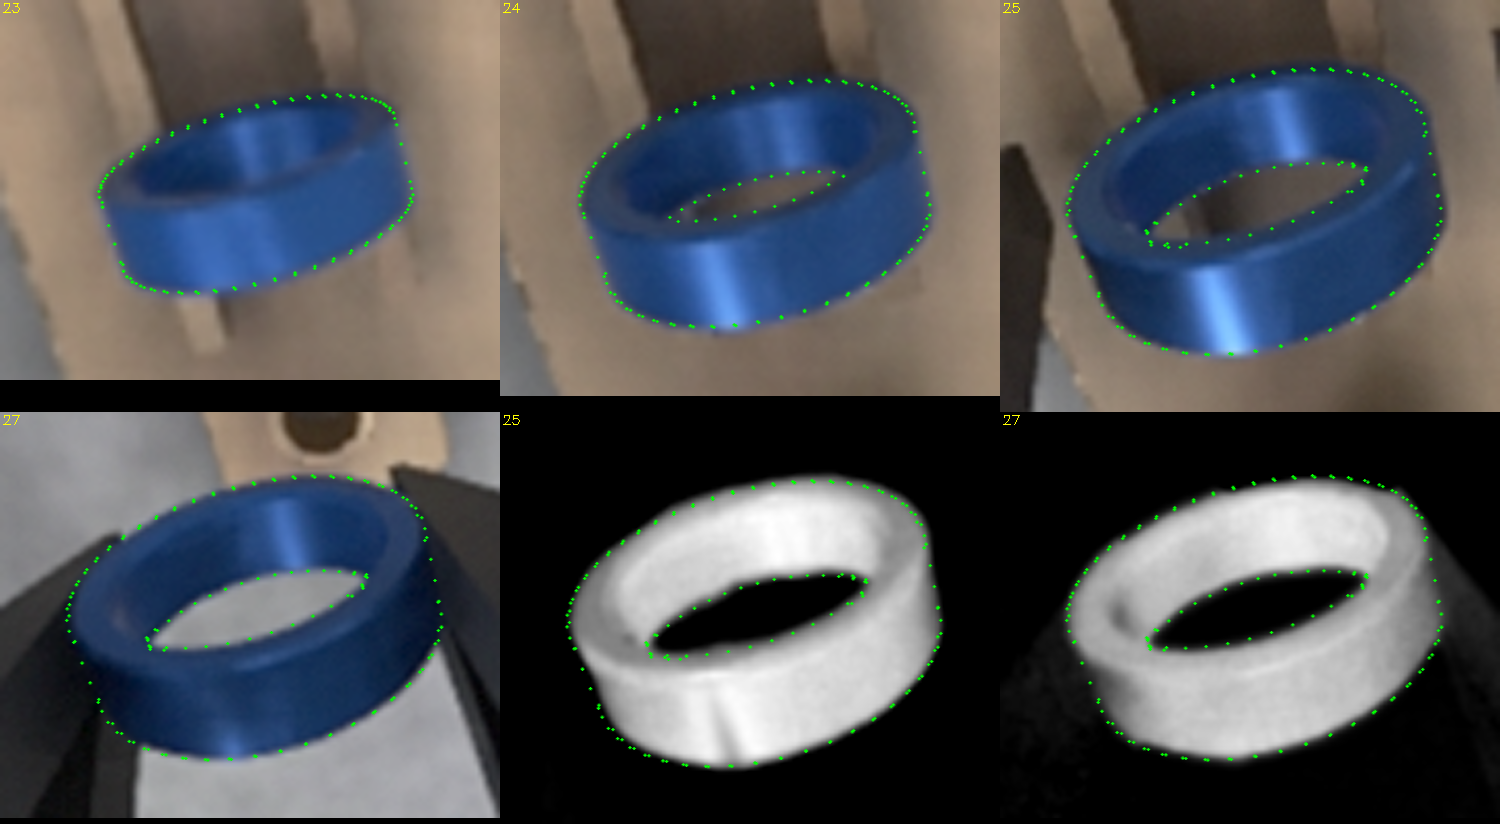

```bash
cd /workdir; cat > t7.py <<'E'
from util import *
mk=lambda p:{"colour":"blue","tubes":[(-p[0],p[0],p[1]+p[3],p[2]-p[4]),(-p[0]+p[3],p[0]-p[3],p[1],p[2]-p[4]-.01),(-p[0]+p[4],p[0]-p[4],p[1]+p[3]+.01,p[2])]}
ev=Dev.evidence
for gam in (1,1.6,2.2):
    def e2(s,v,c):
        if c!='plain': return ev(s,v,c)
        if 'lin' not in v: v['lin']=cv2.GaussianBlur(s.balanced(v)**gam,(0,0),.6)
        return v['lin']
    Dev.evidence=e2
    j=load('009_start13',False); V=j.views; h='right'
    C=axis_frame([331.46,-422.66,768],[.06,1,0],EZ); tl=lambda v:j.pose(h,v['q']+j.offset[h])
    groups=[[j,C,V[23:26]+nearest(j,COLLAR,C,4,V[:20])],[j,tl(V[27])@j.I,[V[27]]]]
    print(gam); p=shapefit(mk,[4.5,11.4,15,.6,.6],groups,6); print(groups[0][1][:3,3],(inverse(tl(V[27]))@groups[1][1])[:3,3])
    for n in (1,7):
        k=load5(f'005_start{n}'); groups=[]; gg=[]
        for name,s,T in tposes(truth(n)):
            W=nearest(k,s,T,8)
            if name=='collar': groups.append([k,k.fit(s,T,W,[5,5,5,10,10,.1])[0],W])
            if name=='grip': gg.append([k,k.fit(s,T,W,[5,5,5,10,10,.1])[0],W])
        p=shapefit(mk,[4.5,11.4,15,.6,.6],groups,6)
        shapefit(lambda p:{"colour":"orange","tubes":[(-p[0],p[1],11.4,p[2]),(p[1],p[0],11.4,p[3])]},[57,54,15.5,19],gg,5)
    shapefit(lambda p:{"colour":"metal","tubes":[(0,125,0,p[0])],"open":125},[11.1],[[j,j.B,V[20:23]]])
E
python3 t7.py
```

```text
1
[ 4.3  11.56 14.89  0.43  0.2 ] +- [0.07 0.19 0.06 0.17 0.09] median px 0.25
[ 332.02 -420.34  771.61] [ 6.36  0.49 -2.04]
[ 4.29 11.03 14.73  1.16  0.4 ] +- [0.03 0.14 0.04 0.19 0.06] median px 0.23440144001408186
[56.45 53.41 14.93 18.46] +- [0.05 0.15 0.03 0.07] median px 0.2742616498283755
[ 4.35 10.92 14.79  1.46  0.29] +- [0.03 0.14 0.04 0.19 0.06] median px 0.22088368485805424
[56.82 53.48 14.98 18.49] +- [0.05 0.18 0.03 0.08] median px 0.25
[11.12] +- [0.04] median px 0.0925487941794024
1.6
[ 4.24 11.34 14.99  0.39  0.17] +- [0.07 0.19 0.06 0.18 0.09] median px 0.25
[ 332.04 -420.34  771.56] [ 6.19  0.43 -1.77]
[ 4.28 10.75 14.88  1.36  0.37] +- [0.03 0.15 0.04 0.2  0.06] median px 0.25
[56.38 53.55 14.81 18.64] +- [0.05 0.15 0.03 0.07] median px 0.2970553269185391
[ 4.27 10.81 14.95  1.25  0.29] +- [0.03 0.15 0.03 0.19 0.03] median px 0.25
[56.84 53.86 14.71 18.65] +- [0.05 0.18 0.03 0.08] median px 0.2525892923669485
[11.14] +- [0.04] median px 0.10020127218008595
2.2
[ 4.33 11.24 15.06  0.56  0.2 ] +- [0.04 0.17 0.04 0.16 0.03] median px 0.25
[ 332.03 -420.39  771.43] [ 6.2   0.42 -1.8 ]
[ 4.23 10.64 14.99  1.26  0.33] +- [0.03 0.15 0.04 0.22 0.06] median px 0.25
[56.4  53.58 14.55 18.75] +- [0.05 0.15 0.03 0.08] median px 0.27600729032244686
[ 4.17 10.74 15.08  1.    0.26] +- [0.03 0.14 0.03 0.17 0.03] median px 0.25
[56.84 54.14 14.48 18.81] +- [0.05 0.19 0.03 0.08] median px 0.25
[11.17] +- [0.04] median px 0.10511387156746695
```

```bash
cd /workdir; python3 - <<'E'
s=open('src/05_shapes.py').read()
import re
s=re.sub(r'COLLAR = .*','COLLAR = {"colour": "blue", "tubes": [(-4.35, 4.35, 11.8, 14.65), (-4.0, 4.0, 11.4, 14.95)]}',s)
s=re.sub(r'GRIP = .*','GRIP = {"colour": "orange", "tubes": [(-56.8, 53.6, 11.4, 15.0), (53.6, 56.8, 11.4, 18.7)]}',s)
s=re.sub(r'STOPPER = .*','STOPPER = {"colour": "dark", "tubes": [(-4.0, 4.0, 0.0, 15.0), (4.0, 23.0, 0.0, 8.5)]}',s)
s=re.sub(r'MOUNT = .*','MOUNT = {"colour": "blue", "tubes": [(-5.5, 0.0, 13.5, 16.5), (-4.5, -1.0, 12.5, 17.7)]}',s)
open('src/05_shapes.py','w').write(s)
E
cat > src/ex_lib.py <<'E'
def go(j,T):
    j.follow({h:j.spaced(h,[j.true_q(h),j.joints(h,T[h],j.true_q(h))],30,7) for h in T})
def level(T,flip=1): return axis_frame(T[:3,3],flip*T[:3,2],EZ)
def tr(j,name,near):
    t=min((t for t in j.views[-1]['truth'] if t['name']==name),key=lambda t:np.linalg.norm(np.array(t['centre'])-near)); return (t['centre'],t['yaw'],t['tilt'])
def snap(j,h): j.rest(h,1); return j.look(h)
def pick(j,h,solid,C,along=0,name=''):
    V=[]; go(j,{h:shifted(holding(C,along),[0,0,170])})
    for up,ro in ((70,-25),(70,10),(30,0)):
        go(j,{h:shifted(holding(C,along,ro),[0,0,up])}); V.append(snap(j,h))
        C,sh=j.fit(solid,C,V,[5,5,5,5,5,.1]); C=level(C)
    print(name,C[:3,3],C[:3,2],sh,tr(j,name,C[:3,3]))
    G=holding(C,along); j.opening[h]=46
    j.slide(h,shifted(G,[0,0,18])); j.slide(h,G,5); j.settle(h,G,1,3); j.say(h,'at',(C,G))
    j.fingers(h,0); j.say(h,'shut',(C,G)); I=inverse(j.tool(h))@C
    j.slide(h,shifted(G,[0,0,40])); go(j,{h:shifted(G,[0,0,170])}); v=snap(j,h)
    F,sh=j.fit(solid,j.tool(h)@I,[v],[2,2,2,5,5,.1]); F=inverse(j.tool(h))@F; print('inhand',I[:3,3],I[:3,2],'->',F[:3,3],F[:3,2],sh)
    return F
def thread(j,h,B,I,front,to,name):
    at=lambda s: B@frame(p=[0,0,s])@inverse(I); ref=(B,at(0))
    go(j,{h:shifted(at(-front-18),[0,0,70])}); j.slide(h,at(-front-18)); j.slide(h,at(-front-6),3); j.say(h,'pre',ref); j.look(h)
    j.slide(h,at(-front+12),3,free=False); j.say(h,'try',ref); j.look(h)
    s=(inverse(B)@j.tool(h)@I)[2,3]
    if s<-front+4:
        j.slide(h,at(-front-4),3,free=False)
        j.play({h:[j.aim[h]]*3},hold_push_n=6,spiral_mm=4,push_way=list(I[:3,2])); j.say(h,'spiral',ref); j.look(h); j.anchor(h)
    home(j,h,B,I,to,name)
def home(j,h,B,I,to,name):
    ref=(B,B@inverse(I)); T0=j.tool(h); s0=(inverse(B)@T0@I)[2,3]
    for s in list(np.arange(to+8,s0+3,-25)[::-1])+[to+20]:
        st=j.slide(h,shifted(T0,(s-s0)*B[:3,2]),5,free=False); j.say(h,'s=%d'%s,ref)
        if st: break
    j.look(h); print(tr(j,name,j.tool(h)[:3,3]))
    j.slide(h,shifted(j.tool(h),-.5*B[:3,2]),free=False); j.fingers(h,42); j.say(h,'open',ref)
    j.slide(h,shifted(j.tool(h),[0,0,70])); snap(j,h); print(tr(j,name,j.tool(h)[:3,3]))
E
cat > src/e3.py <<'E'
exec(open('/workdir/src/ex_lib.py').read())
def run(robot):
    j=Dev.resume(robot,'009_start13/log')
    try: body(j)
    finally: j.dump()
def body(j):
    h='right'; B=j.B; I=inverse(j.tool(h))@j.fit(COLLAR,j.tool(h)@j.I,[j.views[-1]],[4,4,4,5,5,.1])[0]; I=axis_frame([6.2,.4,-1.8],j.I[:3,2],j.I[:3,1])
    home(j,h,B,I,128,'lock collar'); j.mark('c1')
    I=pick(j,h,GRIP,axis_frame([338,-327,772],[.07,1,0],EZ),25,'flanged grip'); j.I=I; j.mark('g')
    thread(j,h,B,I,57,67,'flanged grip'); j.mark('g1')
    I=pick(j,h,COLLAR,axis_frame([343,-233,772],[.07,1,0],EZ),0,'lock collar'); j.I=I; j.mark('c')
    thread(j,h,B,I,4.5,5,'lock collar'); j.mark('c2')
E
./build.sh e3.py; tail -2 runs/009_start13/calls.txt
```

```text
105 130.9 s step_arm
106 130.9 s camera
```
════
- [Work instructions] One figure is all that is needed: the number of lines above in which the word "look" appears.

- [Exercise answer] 5